The Hurt Locker

Oscar winning film The Hurt Locker is a 2008 (released widely only in 2009) film directed & produced by Katheryn Bigelow on a screenplay written by Mark Boal, a freelance writer who was embedded as a journalist in 2004 with a U.S. Army EOD team in Iraq. It stars Jeremy Renner, Anthony Mackie, and Brian Geraghty. The movie focuses on a 3 man  Explosive Ordnance Disposal (bomb disposal) team during the Iraq War.

After the death of team leader (Guy Pearce in a tiny role) of a U.S. Army EOD unit in the Iraq War, he is replaced by Sergeant First Class William James a battle-tested veteran who seems to do things his own way. The other two members are Sergeant J.T. Sanborn and  Specialist Owen Eldridge. James’s cavalier attitude and maverick ways make Sanborn & Eldridge uneasy and the tension increases. James even removes his headset at one point after Sanborn urges him to leave after they suspect hostiles watching them and possibly about to remote detonate a bomb, while they respond to a threat outside a UN building. Sanborn & Eldridge even openly contemplates killing James by “accidentally” triggering an explosion when they are assigned to destroy some explosives out in the desert as James returns to the detonation site to pick up his gloves, in another show of a devil may care attitude. Eldridge is nervous even though he had stated that his death would probably be because of James.

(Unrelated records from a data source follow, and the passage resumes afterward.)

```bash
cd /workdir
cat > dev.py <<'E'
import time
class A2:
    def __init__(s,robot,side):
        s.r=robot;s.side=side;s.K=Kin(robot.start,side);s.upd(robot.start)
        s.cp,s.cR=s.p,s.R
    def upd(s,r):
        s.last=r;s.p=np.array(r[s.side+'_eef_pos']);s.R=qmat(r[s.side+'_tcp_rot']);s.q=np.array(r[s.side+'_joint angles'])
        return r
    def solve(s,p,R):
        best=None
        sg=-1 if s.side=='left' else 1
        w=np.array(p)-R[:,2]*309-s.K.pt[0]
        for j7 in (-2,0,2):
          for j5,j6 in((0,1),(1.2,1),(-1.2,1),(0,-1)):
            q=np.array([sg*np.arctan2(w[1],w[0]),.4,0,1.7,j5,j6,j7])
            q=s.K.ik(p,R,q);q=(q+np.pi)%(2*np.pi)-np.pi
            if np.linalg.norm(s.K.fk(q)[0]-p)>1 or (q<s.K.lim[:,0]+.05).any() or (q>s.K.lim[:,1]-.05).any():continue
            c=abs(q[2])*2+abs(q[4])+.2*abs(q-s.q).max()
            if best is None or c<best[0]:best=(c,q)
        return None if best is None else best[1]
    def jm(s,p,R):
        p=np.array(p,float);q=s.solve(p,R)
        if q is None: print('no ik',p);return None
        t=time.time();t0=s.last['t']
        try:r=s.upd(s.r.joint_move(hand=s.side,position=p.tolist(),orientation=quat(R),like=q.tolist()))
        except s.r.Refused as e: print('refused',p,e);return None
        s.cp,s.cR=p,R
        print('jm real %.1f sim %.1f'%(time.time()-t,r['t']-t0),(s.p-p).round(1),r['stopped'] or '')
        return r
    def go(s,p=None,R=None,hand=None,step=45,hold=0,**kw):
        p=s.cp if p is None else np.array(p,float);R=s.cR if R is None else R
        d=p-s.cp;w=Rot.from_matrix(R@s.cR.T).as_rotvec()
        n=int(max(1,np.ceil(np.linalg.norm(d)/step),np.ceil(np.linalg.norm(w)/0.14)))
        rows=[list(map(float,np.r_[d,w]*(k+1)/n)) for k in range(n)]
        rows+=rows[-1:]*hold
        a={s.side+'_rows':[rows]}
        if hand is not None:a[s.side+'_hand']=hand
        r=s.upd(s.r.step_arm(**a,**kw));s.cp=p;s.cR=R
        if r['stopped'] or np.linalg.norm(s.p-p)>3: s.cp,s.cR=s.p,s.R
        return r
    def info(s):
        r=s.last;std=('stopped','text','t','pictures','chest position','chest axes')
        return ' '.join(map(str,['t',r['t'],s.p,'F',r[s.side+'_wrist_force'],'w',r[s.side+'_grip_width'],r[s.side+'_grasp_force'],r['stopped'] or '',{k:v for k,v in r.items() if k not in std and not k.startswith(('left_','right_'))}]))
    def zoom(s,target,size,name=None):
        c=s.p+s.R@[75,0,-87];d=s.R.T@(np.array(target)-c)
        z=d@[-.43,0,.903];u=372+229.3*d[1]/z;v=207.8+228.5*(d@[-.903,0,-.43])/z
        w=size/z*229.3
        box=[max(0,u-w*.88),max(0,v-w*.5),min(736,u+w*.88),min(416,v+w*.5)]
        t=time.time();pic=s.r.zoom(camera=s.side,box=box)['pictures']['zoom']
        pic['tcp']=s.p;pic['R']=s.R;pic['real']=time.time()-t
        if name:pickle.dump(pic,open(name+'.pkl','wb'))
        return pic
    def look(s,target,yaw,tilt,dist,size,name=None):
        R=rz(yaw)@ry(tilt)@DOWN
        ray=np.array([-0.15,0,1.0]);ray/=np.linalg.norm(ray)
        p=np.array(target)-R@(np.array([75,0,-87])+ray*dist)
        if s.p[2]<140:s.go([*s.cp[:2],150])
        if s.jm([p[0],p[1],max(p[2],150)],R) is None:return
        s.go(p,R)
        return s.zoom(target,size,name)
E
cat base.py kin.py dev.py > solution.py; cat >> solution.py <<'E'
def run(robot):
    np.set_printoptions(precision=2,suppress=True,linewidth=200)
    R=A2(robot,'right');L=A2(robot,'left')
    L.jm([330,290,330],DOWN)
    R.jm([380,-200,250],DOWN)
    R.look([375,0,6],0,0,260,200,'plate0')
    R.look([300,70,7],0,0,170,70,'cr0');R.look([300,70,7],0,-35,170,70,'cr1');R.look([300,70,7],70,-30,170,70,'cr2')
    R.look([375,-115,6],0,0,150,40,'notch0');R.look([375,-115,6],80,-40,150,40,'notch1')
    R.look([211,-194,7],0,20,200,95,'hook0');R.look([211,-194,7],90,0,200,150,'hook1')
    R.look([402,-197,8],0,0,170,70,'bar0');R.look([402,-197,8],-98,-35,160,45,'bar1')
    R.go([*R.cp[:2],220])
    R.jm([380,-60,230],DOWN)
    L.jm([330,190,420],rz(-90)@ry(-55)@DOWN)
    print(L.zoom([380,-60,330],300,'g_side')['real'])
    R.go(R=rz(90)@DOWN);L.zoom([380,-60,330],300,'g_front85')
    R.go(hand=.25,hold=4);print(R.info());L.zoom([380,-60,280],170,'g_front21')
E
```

However the team encounters five a private military contractors and British mercenaries who need help with their  truck and are attacked by Iraqis. 3 of the mercenaries are killed but James & Sanborn use sniper tactics to kill 3 of the men, with Eldridge, guided by James, kills the fourth. The 3 of them unwind by drinking and punching each other to let off steam but once again James goes too far provoking Sanborn and the latter even pulls a knife on him. During a raid on a warehouse James discovers the body of a young boy, which has been surgically implanted with an unexploded bomb. James believes the boy to be “Beckham” a dvd seller with a potty mouth who he had bonded with and played a bit of soccer near their camp. James is visibly shaken by the sight of the dead boy During evacuation, Lieutenant Colonel John Cambridge (Christian Camargo), the camp’s psychiatrist and a friend of Eldridge’s, is killed in an explosion; Eldridge blames himself for the Colonel’s death. Later, James leaves the military compound seeking revenge for Beckham and breaks into the house of an Iraqi professor, but his search reveals nothing and he leaves. After the team is called to a petrol tanker denotation, James leads the other two on their own search against regulations and Eldridge ends up shot in the leg as insurgents capture him and his team rescues him. The following morning, James is approached by Beckham, who James believed was dead. The young boy tries to play soccer with James and sell him more DVDs, but the soldier walks by without saying a word. Before being airlifted for surgery elsewhere, Eldridge angrily blames James for his injury.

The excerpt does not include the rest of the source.